Hi Jen, thanks for sharing your story with us. To start, maybe you can tell our readers some of your backstory.
I was a sales rep for a chemical company back in the mid to late 90’s and when my husband and I were expecting our first child, I was offered a sales management position that would require 50-70 hours a week of work. That was going to be too much for raising our child, so I came up with the idea that could work for our family. I started an “inexpensive videography business” where a bride and groom could hire me for $50/hour. I would get out on a weekend night and basically cover an event (weddings mostly) for the client that would pay a minimal fee comparatively and allow all guests to not be burdened with videoing to help their friend save some $. I came in with a tripod and a light and a back up camera. It gave my family a little bit of extra spending money, yet I could stay home during the workweek and raise my son. The business took off! I did 13 weddings from September through December in 1999 and then 40 the next year.

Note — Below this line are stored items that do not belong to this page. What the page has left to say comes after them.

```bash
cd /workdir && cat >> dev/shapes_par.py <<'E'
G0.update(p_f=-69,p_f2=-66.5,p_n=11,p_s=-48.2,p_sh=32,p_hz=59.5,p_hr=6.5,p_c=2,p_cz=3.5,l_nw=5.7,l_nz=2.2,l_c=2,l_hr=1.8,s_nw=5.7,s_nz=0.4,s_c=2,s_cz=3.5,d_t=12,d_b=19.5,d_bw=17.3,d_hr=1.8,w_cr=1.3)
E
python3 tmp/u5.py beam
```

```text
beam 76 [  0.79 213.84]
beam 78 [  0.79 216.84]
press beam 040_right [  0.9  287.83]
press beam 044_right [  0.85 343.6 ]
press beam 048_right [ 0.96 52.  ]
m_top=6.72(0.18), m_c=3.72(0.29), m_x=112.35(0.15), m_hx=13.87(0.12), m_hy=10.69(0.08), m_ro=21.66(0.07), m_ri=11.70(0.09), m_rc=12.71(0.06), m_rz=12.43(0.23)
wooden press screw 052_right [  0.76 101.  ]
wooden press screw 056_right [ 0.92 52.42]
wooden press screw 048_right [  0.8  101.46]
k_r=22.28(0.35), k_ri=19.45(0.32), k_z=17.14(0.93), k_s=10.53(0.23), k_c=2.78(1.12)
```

After a year, a B&B that also did weddings asked if I could do photography and I said, “Sure!” I was already aware of how to work my way around a manual camera since the late 80’s courtesy of a graduation gift from my father. That first client knew I hadn’t officially photographed a wedding for $, but they were on a budget and they were willing as was I. I also stood next to many a photographer in the past year, so I recalled what they had been doing naturally and tweaked it to what I felt would be better, in my opinion, for my client. Charging a fair price and giving them better customer service, honing it to be better and using what I learned from my sales background. Clients needed to share with their photographer the ins and outs of their family dynamics, and photographers at that time were mostly saying “congrats” to the clients after they had just married and then took pictures they came up with on the spot.

I also created a photo prep sheet as a tool between the client and me for learning what was important to know, whether it be something special within the ceremony to look for as well as understanding little details that may happen during a wedding. Church ceremonies were very different from outdoor ceremonies and that prep sheet tool opened conversation and understanding and most importantly a line of trust between client and photographer. One unique client had a foot washing in the middle of their ceremony, which was derived from the Bible. Anyway, twenty-one years later and twenty tweaks of my prep sheet for events, I have been able to roll with the changes over the years. (Remember, the early 2000’s I started back in film photography so many changes over the years!)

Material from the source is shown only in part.